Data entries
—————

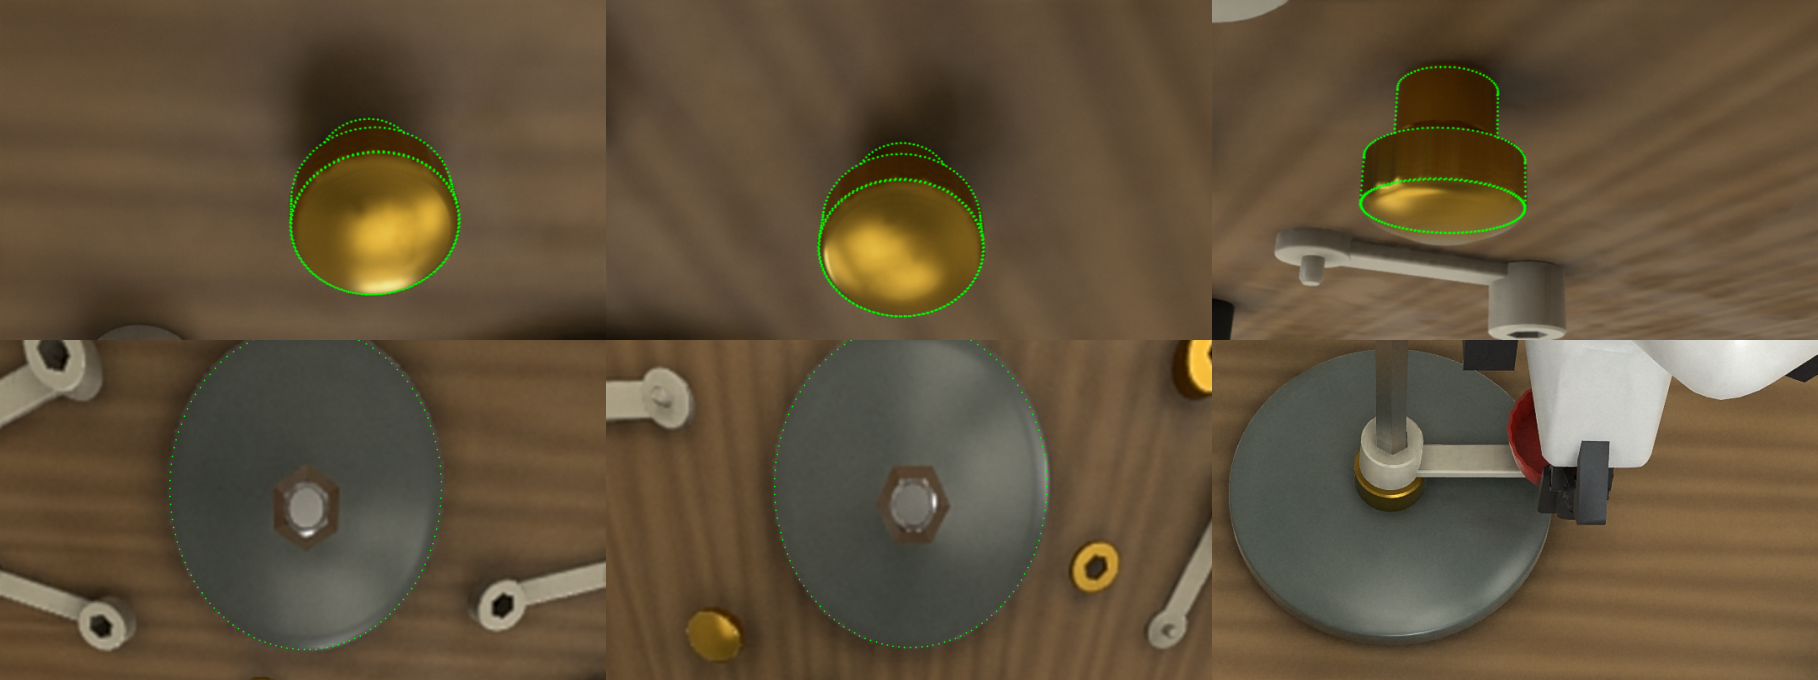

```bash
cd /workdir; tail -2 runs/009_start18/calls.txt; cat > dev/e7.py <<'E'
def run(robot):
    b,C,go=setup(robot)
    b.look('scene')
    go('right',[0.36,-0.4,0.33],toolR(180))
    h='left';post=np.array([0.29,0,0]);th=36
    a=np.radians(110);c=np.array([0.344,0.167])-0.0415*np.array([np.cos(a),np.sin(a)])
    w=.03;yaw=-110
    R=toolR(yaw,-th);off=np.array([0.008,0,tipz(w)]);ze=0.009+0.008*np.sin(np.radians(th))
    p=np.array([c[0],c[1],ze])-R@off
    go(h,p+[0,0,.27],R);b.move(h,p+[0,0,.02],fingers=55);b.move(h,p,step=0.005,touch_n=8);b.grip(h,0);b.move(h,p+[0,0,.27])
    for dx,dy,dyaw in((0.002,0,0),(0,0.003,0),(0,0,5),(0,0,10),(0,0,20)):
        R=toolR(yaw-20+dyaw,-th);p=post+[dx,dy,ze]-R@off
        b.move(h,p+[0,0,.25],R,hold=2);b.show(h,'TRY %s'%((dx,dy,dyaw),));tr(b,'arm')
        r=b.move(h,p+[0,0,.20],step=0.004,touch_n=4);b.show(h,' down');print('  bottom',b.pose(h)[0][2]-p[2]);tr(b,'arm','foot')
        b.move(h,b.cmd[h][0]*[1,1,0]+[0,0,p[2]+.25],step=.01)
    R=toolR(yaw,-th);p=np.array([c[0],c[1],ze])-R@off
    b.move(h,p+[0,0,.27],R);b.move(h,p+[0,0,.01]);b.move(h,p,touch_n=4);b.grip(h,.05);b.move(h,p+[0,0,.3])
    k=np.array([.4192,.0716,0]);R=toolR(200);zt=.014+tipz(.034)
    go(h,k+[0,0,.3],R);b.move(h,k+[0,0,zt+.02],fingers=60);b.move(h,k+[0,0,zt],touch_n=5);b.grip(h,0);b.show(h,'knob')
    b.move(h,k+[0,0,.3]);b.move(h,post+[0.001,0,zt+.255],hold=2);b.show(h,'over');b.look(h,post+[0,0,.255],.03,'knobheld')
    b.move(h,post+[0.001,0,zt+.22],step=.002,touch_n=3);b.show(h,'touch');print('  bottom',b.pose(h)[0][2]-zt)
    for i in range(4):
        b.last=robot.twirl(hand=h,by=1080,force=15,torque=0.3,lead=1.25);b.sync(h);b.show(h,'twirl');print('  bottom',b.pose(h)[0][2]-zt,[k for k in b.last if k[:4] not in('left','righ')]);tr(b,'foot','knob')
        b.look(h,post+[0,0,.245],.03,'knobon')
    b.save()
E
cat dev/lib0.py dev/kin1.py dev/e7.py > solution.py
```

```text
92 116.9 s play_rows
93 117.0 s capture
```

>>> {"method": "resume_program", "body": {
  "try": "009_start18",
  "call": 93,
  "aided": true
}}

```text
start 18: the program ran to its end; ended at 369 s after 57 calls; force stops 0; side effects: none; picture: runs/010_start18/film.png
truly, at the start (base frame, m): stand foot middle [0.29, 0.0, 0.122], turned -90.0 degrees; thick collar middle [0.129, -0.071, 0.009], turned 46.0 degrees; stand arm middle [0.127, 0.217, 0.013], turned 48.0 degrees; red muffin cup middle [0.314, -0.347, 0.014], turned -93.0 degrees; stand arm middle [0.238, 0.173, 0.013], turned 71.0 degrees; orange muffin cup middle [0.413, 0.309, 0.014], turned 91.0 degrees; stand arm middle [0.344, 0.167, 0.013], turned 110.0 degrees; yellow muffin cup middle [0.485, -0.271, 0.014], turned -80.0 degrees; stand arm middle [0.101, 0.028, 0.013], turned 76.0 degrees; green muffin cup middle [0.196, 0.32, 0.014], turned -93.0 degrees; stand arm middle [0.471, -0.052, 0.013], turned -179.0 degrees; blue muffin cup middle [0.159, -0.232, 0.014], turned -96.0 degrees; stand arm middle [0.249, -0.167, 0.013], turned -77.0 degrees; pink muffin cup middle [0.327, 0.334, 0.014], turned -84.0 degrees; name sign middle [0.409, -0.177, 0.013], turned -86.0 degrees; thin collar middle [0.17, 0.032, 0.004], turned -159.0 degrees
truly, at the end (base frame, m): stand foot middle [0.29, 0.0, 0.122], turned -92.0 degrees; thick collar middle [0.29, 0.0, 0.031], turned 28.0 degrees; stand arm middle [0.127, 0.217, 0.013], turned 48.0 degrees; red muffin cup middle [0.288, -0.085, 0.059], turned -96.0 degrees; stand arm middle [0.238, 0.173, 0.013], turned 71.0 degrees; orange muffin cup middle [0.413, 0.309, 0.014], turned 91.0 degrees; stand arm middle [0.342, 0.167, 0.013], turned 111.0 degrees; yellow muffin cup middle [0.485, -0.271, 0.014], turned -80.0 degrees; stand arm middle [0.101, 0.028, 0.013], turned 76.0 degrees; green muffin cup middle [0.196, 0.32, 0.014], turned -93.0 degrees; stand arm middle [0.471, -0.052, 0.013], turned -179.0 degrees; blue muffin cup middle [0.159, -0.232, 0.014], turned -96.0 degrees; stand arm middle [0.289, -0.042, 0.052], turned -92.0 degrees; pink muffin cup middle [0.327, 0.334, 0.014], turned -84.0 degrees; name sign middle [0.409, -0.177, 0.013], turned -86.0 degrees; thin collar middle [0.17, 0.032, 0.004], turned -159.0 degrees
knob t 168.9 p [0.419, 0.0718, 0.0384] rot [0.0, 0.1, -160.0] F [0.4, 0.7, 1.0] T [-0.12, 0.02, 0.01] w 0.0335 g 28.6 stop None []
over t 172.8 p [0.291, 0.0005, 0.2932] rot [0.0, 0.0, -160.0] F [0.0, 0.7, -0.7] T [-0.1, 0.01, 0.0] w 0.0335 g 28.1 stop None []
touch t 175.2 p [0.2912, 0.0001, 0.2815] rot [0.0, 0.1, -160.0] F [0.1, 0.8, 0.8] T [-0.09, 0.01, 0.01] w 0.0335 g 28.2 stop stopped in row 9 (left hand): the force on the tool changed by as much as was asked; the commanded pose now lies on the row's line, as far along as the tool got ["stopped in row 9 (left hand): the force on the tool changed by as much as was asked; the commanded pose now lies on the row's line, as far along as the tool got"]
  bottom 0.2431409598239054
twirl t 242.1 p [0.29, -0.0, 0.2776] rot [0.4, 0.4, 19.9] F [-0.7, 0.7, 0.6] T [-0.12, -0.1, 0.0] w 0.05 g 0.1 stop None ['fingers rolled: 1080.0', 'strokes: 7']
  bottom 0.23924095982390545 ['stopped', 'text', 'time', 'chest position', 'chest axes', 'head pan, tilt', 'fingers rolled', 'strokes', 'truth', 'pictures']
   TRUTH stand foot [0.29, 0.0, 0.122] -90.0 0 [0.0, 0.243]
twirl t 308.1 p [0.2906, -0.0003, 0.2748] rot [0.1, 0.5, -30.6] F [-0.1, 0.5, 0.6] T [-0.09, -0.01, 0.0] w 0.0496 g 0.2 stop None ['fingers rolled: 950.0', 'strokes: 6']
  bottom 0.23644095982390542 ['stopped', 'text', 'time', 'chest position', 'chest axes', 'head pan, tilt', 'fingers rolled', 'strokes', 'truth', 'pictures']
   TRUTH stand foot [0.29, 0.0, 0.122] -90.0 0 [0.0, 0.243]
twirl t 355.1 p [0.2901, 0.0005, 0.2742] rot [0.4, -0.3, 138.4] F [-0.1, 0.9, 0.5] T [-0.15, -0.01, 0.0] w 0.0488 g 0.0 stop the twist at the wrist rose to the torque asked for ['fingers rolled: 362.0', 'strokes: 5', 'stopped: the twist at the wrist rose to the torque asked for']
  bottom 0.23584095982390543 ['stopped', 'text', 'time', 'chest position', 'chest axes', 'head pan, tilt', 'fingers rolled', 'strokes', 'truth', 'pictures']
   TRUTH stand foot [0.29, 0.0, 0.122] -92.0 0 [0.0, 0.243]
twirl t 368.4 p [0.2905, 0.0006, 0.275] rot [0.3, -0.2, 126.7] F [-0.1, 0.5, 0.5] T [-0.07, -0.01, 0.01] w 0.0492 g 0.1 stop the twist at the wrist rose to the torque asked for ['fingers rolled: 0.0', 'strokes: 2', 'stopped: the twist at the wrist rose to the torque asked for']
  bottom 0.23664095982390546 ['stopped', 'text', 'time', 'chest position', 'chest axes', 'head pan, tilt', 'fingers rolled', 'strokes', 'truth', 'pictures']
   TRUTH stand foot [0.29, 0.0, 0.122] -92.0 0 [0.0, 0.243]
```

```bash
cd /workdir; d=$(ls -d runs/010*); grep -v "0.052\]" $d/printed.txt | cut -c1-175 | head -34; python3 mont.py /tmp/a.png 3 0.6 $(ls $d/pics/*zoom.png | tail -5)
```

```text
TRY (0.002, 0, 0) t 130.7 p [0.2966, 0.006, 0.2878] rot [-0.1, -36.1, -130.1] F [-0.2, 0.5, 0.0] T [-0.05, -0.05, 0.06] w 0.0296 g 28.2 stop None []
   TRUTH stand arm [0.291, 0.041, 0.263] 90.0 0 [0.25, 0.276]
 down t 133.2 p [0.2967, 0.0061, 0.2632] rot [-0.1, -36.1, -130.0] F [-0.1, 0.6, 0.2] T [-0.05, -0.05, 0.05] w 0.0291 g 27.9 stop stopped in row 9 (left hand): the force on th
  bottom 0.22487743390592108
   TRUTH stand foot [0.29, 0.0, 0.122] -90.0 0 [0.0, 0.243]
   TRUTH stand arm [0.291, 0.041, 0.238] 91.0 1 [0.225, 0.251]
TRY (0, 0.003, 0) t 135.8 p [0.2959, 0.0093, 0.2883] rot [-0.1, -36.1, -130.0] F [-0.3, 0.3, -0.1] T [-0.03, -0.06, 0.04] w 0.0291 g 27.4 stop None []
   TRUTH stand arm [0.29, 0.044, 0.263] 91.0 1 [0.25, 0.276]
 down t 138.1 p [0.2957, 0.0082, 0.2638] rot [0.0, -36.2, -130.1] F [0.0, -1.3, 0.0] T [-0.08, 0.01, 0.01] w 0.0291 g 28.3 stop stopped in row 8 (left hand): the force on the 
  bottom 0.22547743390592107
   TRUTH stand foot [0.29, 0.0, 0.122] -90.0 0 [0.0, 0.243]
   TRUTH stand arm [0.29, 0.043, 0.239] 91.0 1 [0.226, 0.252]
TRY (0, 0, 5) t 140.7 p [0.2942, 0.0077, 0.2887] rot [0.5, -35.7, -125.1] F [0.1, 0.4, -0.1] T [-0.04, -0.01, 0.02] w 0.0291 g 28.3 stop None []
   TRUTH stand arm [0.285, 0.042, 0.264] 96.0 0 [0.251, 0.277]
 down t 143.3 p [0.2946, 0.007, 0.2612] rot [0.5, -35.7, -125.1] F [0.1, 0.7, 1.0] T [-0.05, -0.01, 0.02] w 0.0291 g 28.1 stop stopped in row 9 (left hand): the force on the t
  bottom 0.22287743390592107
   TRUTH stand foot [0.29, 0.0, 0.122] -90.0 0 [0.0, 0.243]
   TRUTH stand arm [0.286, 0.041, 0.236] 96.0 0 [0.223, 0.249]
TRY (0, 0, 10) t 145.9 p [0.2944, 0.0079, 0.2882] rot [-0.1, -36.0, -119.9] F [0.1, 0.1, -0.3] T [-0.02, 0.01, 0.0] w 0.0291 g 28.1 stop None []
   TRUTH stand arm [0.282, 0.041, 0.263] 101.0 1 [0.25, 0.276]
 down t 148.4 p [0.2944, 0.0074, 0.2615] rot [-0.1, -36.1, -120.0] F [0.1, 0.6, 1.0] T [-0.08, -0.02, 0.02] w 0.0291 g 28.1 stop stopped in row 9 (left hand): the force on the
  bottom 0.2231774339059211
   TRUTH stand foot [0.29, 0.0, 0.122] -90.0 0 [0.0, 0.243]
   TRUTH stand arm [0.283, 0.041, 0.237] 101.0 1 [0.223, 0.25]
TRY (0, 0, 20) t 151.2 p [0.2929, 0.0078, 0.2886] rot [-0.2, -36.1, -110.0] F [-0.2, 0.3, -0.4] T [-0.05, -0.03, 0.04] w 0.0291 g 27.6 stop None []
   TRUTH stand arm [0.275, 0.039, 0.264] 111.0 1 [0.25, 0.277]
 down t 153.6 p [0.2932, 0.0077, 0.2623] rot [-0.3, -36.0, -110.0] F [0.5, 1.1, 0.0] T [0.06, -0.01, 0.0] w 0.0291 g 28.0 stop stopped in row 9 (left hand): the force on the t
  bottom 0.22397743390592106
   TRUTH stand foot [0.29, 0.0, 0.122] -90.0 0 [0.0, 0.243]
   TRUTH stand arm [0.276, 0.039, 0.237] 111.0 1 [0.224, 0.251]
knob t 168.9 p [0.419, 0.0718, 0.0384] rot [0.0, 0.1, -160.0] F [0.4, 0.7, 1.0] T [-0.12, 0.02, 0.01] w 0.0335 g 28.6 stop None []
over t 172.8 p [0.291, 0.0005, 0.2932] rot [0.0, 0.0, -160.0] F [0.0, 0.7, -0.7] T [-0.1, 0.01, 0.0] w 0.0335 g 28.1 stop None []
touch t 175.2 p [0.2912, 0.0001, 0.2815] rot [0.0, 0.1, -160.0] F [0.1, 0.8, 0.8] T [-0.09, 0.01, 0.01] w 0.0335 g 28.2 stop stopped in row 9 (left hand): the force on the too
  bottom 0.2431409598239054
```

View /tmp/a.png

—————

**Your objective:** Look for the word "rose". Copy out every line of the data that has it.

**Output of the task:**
twirl t 355.1 p [0.2901, 0.0005, 0.2742] rot [0.4, -0.3, 138.4] F [-0.1, 0.9, 0.5] T [-0.15, -0.01, 0.0] w 0.0488 g 0.0 stop the twist at the wrist rose to the torque asked for ['fingers rolled: 362.0', 'strokes: 5', 'stopped: the twist at the wrist rose to the torque asked for']
twirl t 368.4 p [0.2905, 0.0006, 0.275] rot [0.3, -0.2, 126.7] F [-0.1, 0.5, 0.5] T [-0.07, -0.01, 0.01] w 0.0492 g 0.1 stop the twist at the wrist rose to the torque asked for ['fingers rolled: 0.0', 'strokes: 2', 'stopped: the twist at the wrist rose to the torque asked for']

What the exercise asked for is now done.